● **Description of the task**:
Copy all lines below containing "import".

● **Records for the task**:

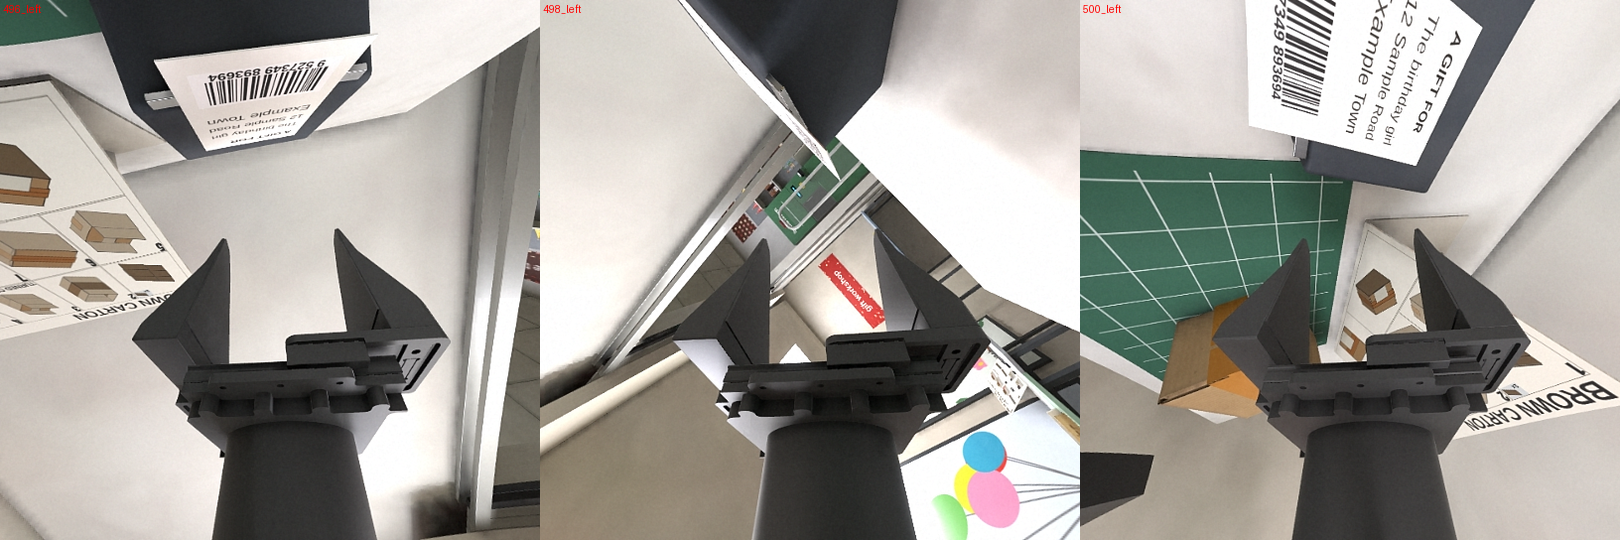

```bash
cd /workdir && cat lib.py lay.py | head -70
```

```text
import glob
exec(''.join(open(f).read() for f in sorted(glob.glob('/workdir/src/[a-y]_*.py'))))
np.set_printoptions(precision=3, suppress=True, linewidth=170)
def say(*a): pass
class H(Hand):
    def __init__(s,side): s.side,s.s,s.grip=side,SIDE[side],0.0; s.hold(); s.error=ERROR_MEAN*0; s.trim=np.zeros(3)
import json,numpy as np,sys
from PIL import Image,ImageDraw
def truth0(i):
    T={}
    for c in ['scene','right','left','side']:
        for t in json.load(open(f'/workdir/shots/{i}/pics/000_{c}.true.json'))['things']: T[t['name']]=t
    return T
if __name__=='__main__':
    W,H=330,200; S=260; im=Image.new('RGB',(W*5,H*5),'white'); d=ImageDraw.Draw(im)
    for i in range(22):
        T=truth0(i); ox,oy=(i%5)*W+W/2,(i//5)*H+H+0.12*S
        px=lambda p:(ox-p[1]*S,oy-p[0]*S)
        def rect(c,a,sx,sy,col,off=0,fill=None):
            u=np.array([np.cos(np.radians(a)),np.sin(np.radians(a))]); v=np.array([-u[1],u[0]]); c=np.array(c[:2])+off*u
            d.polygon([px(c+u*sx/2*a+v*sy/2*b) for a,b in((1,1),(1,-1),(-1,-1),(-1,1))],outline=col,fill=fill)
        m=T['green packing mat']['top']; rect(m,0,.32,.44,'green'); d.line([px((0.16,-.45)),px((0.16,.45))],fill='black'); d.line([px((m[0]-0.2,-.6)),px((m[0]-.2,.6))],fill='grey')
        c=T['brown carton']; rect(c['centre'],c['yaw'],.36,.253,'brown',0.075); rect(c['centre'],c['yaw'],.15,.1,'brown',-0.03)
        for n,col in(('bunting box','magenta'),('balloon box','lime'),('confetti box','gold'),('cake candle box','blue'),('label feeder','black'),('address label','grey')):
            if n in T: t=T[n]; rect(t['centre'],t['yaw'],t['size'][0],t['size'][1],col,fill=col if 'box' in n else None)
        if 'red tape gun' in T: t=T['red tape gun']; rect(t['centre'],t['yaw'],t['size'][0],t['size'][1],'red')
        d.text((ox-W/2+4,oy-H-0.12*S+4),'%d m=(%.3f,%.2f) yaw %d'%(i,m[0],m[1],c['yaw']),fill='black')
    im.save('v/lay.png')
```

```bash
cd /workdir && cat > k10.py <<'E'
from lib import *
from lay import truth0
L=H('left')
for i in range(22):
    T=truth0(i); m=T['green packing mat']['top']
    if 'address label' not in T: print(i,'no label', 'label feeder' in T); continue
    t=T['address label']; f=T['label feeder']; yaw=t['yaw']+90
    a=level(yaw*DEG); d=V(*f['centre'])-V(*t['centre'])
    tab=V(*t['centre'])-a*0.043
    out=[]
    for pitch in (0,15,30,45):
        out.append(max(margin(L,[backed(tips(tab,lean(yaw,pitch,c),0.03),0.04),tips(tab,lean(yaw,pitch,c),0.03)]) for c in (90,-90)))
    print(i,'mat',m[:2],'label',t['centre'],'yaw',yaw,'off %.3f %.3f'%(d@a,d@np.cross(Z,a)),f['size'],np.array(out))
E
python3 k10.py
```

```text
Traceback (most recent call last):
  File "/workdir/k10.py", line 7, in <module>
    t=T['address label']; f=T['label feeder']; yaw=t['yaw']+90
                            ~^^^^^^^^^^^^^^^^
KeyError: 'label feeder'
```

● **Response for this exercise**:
import glob
import json,numpy as np,sys
from PIL import Image,ImageDraw
from lib import *
from lay import truth0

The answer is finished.